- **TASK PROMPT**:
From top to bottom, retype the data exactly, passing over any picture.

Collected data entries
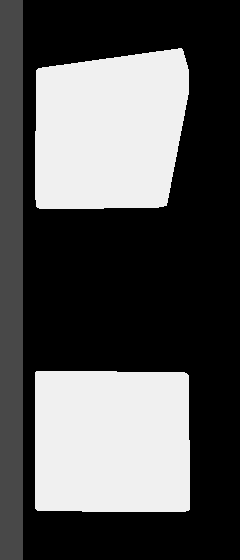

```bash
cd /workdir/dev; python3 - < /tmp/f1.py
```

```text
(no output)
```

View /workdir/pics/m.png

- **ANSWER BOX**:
```bash
cd /workdir/dev; python3 - < /tmp/f1.py
```

```text
(no output)
```

View /workdir/pics/m.png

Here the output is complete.